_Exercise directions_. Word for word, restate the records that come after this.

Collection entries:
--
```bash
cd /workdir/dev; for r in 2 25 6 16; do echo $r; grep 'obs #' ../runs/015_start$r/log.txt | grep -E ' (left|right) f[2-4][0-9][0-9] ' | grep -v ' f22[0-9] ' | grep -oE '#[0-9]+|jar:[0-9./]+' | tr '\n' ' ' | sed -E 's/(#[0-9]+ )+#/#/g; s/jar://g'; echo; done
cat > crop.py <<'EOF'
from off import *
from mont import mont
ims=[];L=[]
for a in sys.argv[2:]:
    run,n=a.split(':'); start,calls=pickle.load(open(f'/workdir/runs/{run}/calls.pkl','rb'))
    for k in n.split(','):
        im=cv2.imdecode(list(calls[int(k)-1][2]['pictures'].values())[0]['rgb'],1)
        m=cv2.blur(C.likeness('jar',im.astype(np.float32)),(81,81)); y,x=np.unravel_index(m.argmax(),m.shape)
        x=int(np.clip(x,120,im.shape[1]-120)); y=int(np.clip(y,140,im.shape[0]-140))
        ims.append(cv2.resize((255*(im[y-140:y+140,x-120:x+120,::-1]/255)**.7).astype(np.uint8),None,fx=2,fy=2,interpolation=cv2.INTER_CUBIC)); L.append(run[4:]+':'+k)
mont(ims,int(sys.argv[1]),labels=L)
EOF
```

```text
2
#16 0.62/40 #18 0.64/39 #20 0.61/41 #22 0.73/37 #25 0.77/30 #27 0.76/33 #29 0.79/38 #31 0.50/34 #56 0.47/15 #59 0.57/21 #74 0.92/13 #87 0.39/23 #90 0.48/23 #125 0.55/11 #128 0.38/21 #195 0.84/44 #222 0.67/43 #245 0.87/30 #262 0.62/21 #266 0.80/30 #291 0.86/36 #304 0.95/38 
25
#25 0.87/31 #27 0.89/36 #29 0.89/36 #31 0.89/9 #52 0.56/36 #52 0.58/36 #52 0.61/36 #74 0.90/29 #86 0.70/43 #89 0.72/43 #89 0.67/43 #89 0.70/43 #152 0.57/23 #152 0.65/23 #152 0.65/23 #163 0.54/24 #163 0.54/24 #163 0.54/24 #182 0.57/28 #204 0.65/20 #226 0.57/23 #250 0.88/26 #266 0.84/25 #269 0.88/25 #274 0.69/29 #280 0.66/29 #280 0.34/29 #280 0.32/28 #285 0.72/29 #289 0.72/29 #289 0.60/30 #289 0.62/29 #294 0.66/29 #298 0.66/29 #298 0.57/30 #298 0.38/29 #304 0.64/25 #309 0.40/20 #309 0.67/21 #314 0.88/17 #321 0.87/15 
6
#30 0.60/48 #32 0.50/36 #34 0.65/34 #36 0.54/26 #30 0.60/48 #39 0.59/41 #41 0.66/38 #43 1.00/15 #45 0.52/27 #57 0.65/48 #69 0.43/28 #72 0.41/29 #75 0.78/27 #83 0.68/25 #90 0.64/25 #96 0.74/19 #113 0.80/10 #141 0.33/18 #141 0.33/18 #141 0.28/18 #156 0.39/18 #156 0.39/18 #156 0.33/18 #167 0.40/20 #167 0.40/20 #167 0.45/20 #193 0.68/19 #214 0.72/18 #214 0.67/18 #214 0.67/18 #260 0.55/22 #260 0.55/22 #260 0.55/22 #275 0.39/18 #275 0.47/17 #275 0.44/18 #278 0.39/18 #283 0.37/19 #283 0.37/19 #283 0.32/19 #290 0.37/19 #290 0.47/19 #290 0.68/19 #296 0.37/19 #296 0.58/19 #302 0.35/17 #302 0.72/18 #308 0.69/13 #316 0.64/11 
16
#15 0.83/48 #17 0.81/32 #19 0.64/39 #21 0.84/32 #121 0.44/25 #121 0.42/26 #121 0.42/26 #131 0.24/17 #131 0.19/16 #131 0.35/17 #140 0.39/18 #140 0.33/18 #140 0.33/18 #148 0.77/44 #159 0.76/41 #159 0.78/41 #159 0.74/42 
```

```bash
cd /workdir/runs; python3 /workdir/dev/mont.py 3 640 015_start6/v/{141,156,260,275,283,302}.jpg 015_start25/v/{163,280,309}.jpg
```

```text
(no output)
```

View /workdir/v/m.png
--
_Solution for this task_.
```bash
cd /workdir/dev; for r in 2 25 6 16; do echo $r; grep 'obs #' ../runs/015_start$r/log.txt | grep -E ' (left|right) f[2-4][0-9][0-9] ' | grep -v ' f22[0-9] ' | grep -oE '#[0-9]+|jar:[0-9./]+' | tr '\n' ' ' | sed -E 's/(#[0-9]+ )+#/#/g; s/jar://g'; echo; done
cat > crop.py <<'EOF'
from off import *
from mont import mont
ims=[];L=[]
for a in sys.argv[2:]:
    run,n=a.split(':'); start,calls=pickle.load(open(f'/workdir/runs/{run}/calls.pkl','rb'))
    for k in n.split(','):
        im=cv2.imdecode(list(calls[int(k)-1][2]['pictures'].values())[0]['rgb'],1)
        m=cv2.blur(C.likeness('jar',im.astype(np.float32)),(81,81)); y,x=np.unravel_index(m.argmax(),m.shape)
        x=int(np.clip(x,120,im.shape[1]-120)); y=int(np.clip(y,140,im.shape[0]-140))
        ims.append(cv2.resize((255*(im[y-140:y+140,x-120:x+120,::-1]/255)**.7).astype(np.uint8),None,fx=2,fy=2,interpolation=cv2.INTER_CUBIC)); L.append(run[4:]+':'+k)
mont(ims,int(sys.argv[1]),labels=L)
EOF
```

```text
2
#16 0.62/40 #18 0.64/39 #20 0.61/41 #22 0.73/37 #25 0.77/30 #27 0.76/33 #29 0.79/38 #31 0.50/34 #56 0.47/15 #59 0.57/21 #74 0.92/13 #87 0.39/23 #90 0.48/23 #125 0.55/11 #128 0.38/21 #195 0.84/44 #222 0.67/43 #245 0.87/30 #262 0.62/21 #266 0.80/30 #291 0.86/36 #304 0.95/38 
25
#25 0.87/31 #27 0.89/36 #29 0.89/36 #31 0.89/9 #52 0.56/36 #52 0.58/36 #52 0.61/36 #74 0.90/29 #86 0.70/43 #89 0.72/43 #89 0.67/43 #89 0.70/43 #152 0.57/23 #152 0.65/23 #152 0.65/23 #163 0.54/24 #163 0.54/24 #163 0.54/24 #182 0.57/28 #204 0.65/20 #226 0.57/23 #250 0.88/26 #266 0.84/25 #269 0.88/25 #274 0.69/29 #280 0.66/29 #280 0.34/29 #280 0.32/28 #285 0.72/29 #289 0.72/29 #289 0.60/30 #289 0.62/29 #294 0.66/29 #298 0.66/29 #298 0.57/30 #298 0.38/29 #304 0.64/25 #309 0.40/20 #309 0.67/21 #314 0.88/17 #321 0.87/15 
6
#30 0.60/48 #32 0.50/36 #34 0.65/34 #36 0.54/26 #30 0.60/48 #39 0.59/41 #41 0.66/38 #43 1.00/15 #45 0.52/27 #57 0.65/48 #69 0.43/28 #72 0.41/29 #75 0.78/27 #83 0.68/25 #90 0.64/25 #96 0.74/19 #113 0.80/10 #141 0.33/18 #141 0.33/18 #141 0.28/18 #156 0.39/18 #156 0.39/18 #156 0.33/18 #167 0.40/20 #167 0.40/20 #167 0.45/20 #193 0.68/19 #214 0.72/18 #214 0.67/18 #214 0.67/18 #260 0.55/22 #260 0.55/22 #260 0.55/22 #275 0.39/18 #275 0.47/17 #275 0.44/18 #278 0.39/18 #283 0.37/19 #283 0.37/19 #283 0.32/19 #290 0.37/19 #290 0.47/19 #290 0.68/19 #296 0.37/19 #296 0.58/19 #302 0.35/17 #302 0.72/18 #308 0.69/13 #316 0.64/11 
16
#15 0.83/48 #17 0.81/32 #19 0.64/39 #21 0.84/32 #121 0.44/25 #121 0.42/26 #121 0.42/26 #131 0.24/17 #131 0.19/16 #131 0.35/17 #140 0.39/18 #140 0.33/18 #140 0.33/18 #148 0.77/44 #159 0.76/41 #159 0.78/41 #159 0.74/42 
```

```bash
cd /workdir/runs; python3 /workdir/dev/mont.py 3 640 015_start6/v/{141,156,260,275,283,302}.jpg 015_start25/v/{163,280,309}.jpg
```

```text
(no output)
```

View /workdir/v/m.png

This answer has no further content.